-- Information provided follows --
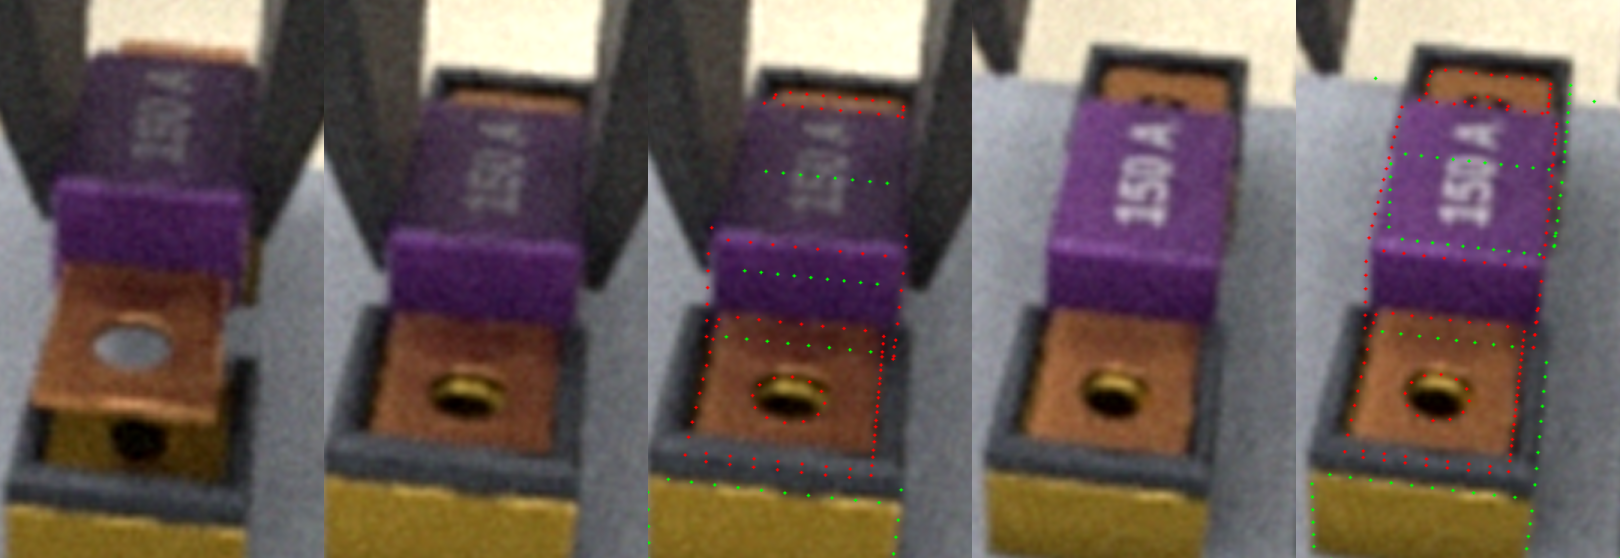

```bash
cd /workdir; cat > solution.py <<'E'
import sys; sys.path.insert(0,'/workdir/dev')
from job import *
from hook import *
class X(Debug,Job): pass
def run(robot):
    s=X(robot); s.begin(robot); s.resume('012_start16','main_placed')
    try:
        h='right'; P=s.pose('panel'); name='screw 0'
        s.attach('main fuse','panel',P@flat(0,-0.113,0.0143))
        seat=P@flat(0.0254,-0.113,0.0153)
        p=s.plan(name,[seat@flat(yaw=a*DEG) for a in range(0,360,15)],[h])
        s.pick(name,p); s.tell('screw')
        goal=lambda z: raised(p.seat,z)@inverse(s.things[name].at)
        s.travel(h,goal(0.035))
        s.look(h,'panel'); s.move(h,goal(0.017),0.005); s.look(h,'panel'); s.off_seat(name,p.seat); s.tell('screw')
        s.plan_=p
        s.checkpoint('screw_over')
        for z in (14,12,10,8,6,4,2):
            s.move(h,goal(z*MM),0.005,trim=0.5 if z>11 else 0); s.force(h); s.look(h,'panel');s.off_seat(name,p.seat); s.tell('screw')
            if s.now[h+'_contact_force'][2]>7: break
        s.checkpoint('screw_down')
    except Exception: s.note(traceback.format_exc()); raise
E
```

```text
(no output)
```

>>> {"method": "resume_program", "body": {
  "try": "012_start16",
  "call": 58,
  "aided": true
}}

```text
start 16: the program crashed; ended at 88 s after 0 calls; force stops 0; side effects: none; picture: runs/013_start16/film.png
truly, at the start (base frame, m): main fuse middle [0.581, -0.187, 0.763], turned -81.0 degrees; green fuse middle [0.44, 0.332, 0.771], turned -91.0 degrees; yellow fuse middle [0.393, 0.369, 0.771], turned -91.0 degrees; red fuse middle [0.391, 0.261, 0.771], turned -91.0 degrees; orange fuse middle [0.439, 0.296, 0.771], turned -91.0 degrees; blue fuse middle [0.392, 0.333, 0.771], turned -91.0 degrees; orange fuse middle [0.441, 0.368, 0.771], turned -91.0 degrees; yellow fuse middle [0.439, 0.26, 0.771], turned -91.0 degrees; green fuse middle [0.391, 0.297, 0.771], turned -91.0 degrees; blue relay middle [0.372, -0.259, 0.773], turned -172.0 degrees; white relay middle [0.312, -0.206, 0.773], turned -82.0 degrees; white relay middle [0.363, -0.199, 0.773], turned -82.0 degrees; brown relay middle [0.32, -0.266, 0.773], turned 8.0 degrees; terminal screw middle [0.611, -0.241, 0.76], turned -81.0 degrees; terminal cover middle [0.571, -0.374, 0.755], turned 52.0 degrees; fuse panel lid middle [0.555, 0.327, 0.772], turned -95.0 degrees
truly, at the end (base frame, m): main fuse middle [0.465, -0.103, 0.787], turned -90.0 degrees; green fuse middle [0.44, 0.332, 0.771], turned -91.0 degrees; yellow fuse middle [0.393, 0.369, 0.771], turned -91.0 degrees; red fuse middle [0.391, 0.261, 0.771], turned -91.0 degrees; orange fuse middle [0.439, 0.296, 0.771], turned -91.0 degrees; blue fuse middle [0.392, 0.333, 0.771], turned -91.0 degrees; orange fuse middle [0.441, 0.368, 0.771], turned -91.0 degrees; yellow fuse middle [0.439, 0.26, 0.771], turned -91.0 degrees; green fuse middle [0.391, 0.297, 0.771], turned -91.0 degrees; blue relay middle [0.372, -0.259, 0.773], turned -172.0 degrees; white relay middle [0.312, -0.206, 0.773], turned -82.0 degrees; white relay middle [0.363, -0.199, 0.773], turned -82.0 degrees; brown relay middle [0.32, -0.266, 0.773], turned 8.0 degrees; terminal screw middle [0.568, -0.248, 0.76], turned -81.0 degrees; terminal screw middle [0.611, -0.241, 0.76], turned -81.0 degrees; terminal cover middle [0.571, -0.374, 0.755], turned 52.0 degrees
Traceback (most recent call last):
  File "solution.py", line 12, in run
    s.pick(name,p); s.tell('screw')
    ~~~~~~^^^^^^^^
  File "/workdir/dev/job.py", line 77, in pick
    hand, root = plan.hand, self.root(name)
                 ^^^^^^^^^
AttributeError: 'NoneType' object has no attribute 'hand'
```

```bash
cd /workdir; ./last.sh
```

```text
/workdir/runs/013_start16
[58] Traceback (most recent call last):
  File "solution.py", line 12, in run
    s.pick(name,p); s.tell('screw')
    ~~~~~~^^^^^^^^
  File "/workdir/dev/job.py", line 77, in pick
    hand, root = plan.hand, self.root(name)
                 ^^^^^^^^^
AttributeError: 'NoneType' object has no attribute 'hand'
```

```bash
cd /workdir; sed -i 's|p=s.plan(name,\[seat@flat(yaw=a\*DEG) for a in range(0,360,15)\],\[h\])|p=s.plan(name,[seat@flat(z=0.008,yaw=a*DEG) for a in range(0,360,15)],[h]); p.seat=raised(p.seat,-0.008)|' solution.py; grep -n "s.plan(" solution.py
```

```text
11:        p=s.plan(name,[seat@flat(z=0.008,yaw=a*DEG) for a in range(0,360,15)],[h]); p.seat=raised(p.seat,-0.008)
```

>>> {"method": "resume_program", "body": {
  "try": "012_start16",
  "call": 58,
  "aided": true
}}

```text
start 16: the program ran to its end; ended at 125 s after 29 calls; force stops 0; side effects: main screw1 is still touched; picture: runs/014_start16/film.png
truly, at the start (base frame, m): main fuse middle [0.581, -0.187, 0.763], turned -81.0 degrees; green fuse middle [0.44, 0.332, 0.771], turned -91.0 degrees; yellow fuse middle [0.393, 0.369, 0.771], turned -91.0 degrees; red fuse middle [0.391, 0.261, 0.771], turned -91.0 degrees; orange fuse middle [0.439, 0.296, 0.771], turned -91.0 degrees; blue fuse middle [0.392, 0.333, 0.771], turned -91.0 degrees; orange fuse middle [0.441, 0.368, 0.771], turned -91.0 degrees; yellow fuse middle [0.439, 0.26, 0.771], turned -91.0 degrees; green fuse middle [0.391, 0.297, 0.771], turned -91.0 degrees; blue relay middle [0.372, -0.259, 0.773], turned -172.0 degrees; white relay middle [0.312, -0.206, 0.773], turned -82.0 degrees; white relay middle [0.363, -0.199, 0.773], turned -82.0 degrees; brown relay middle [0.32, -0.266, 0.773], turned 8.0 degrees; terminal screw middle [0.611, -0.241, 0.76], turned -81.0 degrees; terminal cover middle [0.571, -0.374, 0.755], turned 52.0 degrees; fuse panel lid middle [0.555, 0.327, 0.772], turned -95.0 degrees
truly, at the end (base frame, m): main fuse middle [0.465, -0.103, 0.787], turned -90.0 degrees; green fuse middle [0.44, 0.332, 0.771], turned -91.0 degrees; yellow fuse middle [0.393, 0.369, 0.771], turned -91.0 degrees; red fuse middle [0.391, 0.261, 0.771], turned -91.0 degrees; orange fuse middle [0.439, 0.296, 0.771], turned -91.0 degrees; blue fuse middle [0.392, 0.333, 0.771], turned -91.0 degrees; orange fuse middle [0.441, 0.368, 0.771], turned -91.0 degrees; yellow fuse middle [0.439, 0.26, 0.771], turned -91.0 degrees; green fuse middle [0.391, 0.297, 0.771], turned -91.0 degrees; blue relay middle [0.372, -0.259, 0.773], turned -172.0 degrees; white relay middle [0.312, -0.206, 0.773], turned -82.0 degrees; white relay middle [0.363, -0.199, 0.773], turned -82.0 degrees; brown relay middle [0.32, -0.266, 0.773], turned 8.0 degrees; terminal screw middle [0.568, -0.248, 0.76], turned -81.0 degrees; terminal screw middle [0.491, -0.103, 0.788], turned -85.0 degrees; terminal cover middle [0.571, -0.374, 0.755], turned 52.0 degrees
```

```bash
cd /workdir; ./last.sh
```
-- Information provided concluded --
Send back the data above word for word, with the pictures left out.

```bash
cd /workdir; cat > solution.py <<'E'
import sys; sys.path.insert(0,'/workdir/dev')
from job import *
from hook import *
class X(Debug,Job): pass
def run(robot):
    s=X(robot); s.begin(robot); s.resume('012_start16','main_placed')
    try:
        h='right'; P=s.pose('panel'); name='screw 0'
        s.attach('main fuse','panel',P@flat(0,-0.113,0.0143))
        seat=P@flat(0.0254,-0.113,0.0153)
        p=s.plan(name,[seat@flat(yaw=a*DEG) for a in range(0,360,15)],[h])
        s.pick(name,p); s.tell('screw')
        goal=lambda z: raised(p.seat,z)@inverse(s.things[name].at)
        s.travel(h,goal(0.035))
        s.look(h,'panel'); s.move(h,goal(0.017),0.005); s.look(h,'panel'); s.off_seat(name,p.seat); s.tell('screw')
        s.plan_=p
        s.checkpoint('screw_over')
        for z in (14,12,10,8,6,4,2):
            s.move(h,goal(z*MM),0.005,trim=0.5 if z>11 else 0); s.force(h); s.look(h,'panel');s.off_seat(name,p.seat); s.tell('screw')
            if s.now[h+'_contact_force'][2]>7: break
        s.checkpoint('screw_down')
    except Exception: s.note(traceback.format_exc()); raise
E
```

```text
(no output)
```

>>> {"method": "resume_program", "body": {
  "try": "012_start16",
  "call": 58,
  "aided": true
}}

```text
start 16: the program crashed; ended at 88 s after 0 calls; force stops 0; side effects: none; picture: runs/013_start16/film.png
truly, at the start (base frame, m): main fuse middle [0.581, -0.187, 0.763], turned -81.0 degrees; green fuse middle [0.44, 0.332, 0.771], turned -91.0 degrees; yellow fuse middle [0.393, 0.369, 0.771], turned -91.0 degrees; red fuse middle [0.391, 0.261, 0.771], turned -91.0 degrees; orange fuse middle [0.439, 0.296, 0.771], turned -91.0 degrees; blue fuse middle [0.392, 0.333, 0.771], turned -91.0 degrees; orange fuse middle [0.441, 0.368, 0.771], turned -91.0 degrees; yellow fuse middle [0.439, 0.26, 0.771], turned -91.0 degrees; green fuse middle [0.391, 0.297, 0.771], turned -91.0 degrees; blue relay middle [0.372, -0.259, 0.773], turned -172.0 degrees; white relay middle [0.312, -0.206, 0.773], turned -82.0 degrees; white relay middle [0.363, -0.199, 0.773], turned -82.0 degrees; brown relay middle [0.32, -0.266, 0.773], turned 8.0 degrees; terminal screw middle [0.611, -0.241, 0.76], turned -81.0 degrees; terminal cover middle [0.571, -0.374, 0.755], turned 52.0 degrees; fuse panel lid middle [0.555, 0.327, 0.772], turned -95.0 degrees
truly, at the end (base frame, m): main fuse middle [0.465, -0.103, 0.787], turned -90.0 degrees; green fuse middle [0.44, 0.332, 0.771], turned -91.0 degrees; yellow fuse middle [0.393, 0.369, 0.771], turned -91.0 degrees; red fuse middle [0.391, 0.261, 0.771], turned -91.0 degrees; orange fuse middle [0.439, 0.296, 0.771], turned -91.0 degrees; blue fuse middle [0.392, 0.333, 0.771], turned -91.0 degrees; orange fuse middle [0.441, 0.368, 0.771], turned -91.0 degrees; yellow fuse middle [0.439, 0.26, 0.771], turned -91.0 degrees; green fuse middle [0.391, 0.297, 0.771], turned -91.0 degrees; blue relay middle [0.372, -0.259, 0.773], turned -172.0 degrees; white relay middle [0.312, -0.206, 0.773], turned -82.0 degrees; white relay middle [0.363, -0.199, 0.773], turned -82.0 degrees; brown relay middle [0.32, -0.266, 0.773], turned 8.0 degrees; terminal screw middle [0.568, -0.248, 0.76], turned -81.0 degrees; terminal screw middle [0.611, -0.241, 0.76], turned -81.0 degrees; terminal cover middle [0.571, -0.374, 0.755], turned 52.0 degrees
Traceback (most recent call last):
  File "solution.py", line 12, in run
    s.pick(name,p); s.tell('screw')
    ~~~~~~^^^^^^^^
  File "/workdir/dev/job.py", line 77, in pick
    hand, root = plan.hand, self.root(name)
                 ^^^^^^^^^
AttributeError: 'NoneType' object has no attribute 'hand'
```

```bash
cd /workdir; ./last.sh
```

```text
/workdir/runs/013_start16
[58] Traceback (most recent call last):
  File "solution.py", line 12, in run
    s.pick(name,p); s.tell('screw')
    ~~~~~~^^^^^^^^
  File "/workdir/dev/job.py", line 77, in pick
    hand, root = plan.hand, self.root(name)
                 ^^^^^^^^^
AttributeError: 'NoneType' object has no attribute 'hand'
```

```bash
cd /workdir; sed -i 's|p=s.plan(name,\[seat@flat(yaw=a\*DEG) for a in range(0,360,15)\],\[h\])|p=s.plan(name,[seat@flat(z=0.008,yaw=a*DEG) for a in range(0,360,15)],[h]); p.seat=raised(p.seat,-0.008)|' solution.py; grep -n "s.plan(" solution.py
```

```text
11:        p=s.plan(name,[seat@flat(z=0.008,yaw=a*DEG) for a in range(0,360,15)],[h]); p.seat=raised(p.seat,-0.008)
```

>>> {"method": "resume_program", "body": {
  "try": "012_start16",
  "call": 58,
  "aided": true
}}

```text
start 16: the program ran to its end; ended at 125 s after 29 calls; force stops 0; side effects: main screw1 is still touched; picture: runs/014_start16/film.png
truly, at the start (base frame, m): main fuse middle [0.581, -0.187, 0.763], turned -81.0 degrees; green fuse middle [0.44, 0.332, 0.771], turned -91.0 degrees; yellow fuse middle [0.393, 0.369, 0.771], turned -91.0 degrees; red fuse middle [0.391, 0.261, 0.771], turned -91.0 degrees; orange fuse middle [0.439, 0.296, 0.771], turned -91.0 degrees; blue fuse middle [0.392, 0.333, 0.771], turned -91.0 degrees; orange fuse middle [0.441, 0.368, 0.771], turned -91.0 degrees; yellow fuse middle [0.439, 0.26, 0.771], turned -91.0 degrees; green fuse middle [0.391, 0.297, 0.771], turned -91.0 degrees; blue relay middle [0.372, -0.259, 0.773], turned -172.0 degrees; white relay middle [0.312, -0.206, 0.773], turned -82.0 degrees; white relay middle [0.363, -0.199, 0.773], turned -82.0 degrees; brown relay middle [0.32, -0.266, 0.773], turned 8.0 degrees; terminal screw middle [0.611, -0.241, 0.76], turned -81.0 degrees; terminal cover middle [0.571, -0.374, 0.755], turned 52.0 degrees; fuse panel lid middle [0.555, 0.327, 0.772], turned -95.0 degrees
truly, at the end (base frame, m): main fuse middle [0.465, -0.103, 0.787], turned -90.0 degrees; green fuse middle [0.44, 0.332, 0.771], turned -91.0 degrees; yellow fuse middle [0.393, 0.369, 0.771], turned -91.0 degrees; red fuse middle [0.391, 0.261, 0.771], turned -91.0 degrees; orange fuse middle [0.439, 0.296, 0.771], turned -91.0 degrees; blue fuse middle [0.392, 0.333, 0.771], turned -91.0 degrees; orange fuse middle [0.441, 0.368, 0.771], turned -91.0 degrees; yellow fuse middle [0.439, 0.26, 0.771], turned -91.0 degrees; green fuse middle [0.391, 0.297, 0.771], turned -91.0 degrees; blue relay middle [0.372, -0.259, 0.773], turned -172.0 degrees; white relay middle [0.312, -0.206, 0.773], turned -82.0 degrees; white relay middle [0.363, -0.199, 0.773], turned -82.0 degrees; brown relay middle [0.32, -0.266, 0.773], turned 8.0 degrees; terminal screw middle [0.568, -0.248, 0.76], turned -81.0 degrees; terminal screw middle [0.491, -0.103, 0.788], turned -85.0 degrees; terminal cover middle [0.571, -0.374, 0.755], turned 52.0 degrees
```

```bash
cd /workdir; ./last.sh
```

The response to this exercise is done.